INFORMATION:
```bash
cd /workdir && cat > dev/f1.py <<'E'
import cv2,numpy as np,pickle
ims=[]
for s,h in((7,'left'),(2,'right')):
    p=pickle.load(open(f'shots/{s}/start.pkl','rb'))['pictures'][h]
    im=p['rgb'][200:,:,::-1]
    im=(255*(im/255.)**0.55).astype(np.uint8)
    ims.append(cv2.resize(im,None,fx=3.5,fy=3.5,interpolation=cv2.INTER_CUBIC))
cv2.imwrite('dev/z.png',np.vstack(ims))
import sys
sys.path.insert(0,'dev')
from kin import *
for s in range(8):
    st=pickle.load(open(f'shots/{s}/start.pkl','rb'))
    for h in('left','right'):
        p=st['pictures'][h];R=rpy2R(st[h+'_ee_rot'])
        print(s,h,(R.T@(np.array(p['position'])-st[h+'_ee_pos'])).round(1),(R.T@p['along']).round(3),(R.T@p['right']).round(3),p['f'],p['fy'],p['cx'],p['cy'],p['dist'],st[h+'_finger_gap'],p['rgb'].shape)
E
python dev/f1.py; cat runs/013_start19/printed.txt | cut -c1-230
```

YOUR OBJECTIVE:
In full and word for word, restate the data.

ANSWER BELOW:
```bash
cd /workdir && cat > dev/f1.py <<'E'
import cv2,numpy as np,pickle
ims=[]
for s,h in((7,'left'),(2,'right')):
    p=pickle.load(open(f'shots/{s}/start.pkl','rb'))['pictures'][h]
    im=p['rgb'][200:,:,::-1]
    im=(255*(im/255.)**0.55).astype(np.uint8)
    ims.append(cv2.resize(im,None,fx=3.5,fy=3.5,interpolation=cv2.INTER_CUBIC))
cv2.imwrite('dev/z.png',np.vstack(ims))
import sys
sys.path.insert(0,'dev')
from kin import *
for s in range(8):
    st=pickle.load(open(f'shots/{s}/start.pkl','rb'))
    for h in('left','right'):
        p=st['pictures'][h];R=rpy2R(st[h+'_ee_rot'])
        print(s,h,(R.T@(np.array(p['position'])-st[h+'_ee_pos'])).round(1),(R.T@p['along']).round(3),(R.T@p['right']).round(3),p['f'],p['fy'],p['cx'],p['cy'],p['dist'],st[h+'_finger_gap'],p['rgb'].shape)
E
python dev/f1.py; cat runs/013_start19/printed.txt | cut -c1-230
```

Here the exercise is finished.